During the 1990s grinding it out at limit $15/$30 and $20/$40 was particularly difficult to beat. There wasn't a lot of gambling interest in the game, and there were a lot of strong players fighting over a small amount of dead money. We could easily reach that moment again.

Indeed, in online games, because of the rapid nature of game development and quick movement of dead money in NL HE games, we've found that many sites are almost unplayable at the online “middle limits” of $1/$2-$3/$6 NL. Part of this came from the UIGEA forcing out casual US players, but it was already starting to happen on some sites before that.

Casino games, by contrast, will stay pretty profitable long term, since the popularity of poker has caused one likely irreversible fact: many people who previously enjoyed general casino table games now prefer poker when they visit the casino once or twice a year. There is probably enough dead money at the lowest limits to make them profitable.

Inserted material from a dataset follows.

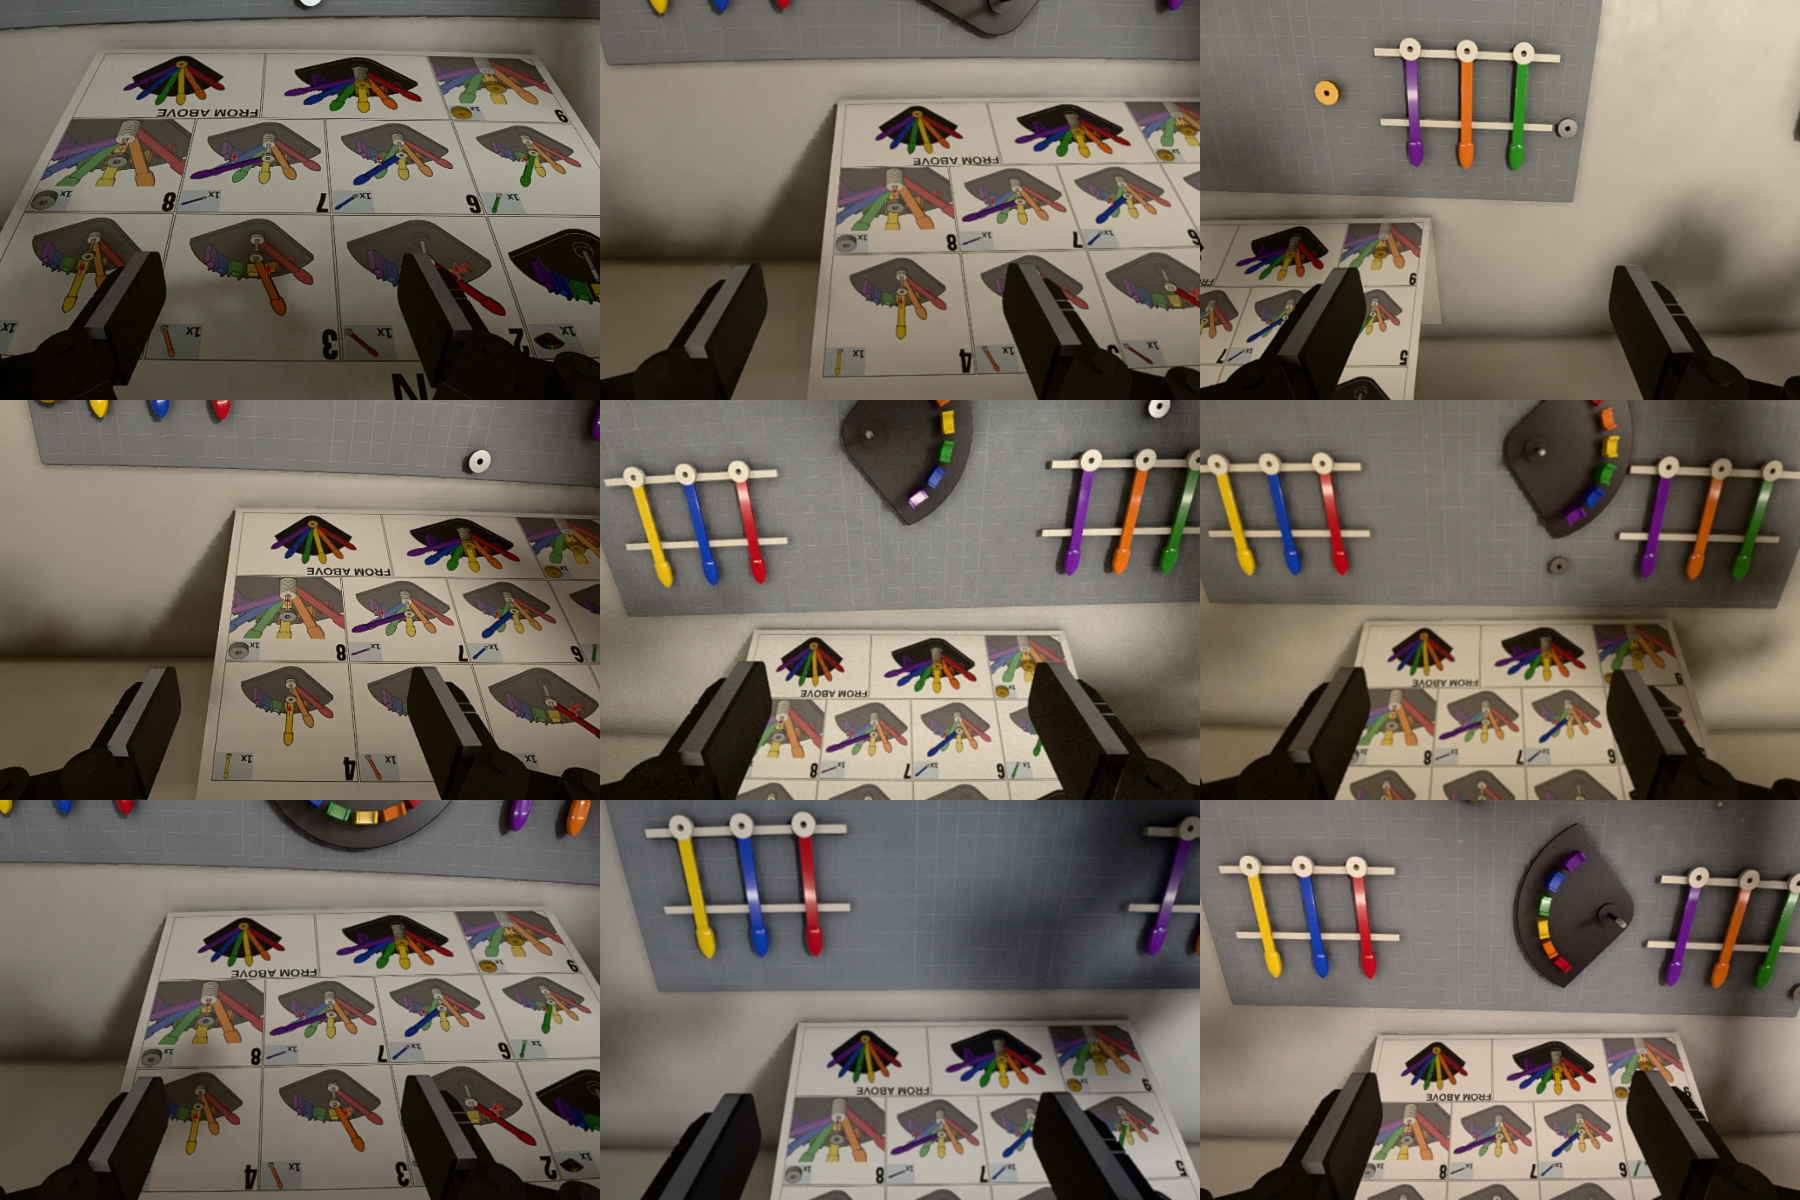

Note the emphasis on lowest limits: there will be great games at $1/$2 NL and up to $5/$10 and maybe $10/$20 limit. But, those aren't make-a-living stakes. They are make-some-profitable-extra-income stakes; the same stakes I've been beating all these years and netting amounts always less than $25,000/year for 20 hours/week.

Of course, if you are highly skilled and committed to improving your game, I am absolutely sure you could seek out good games and find them at the middle limits. But, I wholeheartedly believe it would require daily trips to multiple casinos; online poker is not really going to sustain many pros at the middle limits.

Thus, I firmly believe that, moving into the post-poker-boom world, a pro needs to live near a casino Mecca (e.g., Bay Area of CA, Los Angeles area, Las Vegas, or Atlantic City), where that pro can make daily visits to the casino with minimal travel overhead. It's a matter of fact, frankly, that without a wide variety of live middle limit games to choose from, the full-time pro simply won't be able to earn enough to make poker more lucrative than other careers. Certainly, to even match my current Real Life salary (which is a relatively low NGO wage), I'd absolutely need that level of game selection. Relying on what's available online for my daily income wouldn't cut it.

So, since I'm not relocating to those places (I would really dislike living in any of them), I think this is an important reason not to go full-time pro. That leaves the question of how this issue impacts my part time play. I have decided, first and foremost, that for any larger stakes, occasional trips to the casino are likely better than frequent online play for small stakes. The game selection at casinos is basically always good, and I can have a better time and hourly rate as a recreational player and part-time pro if I visit casinos occasionally for trips where I can play 12-14 hour days for a short period of time. It's clear that for the part-time player, online cash game selection is abysmal enough that it is probably not worth the trouble for many hours per week.

That sums up my first reason for not going pro. I hope to write the next installment soon.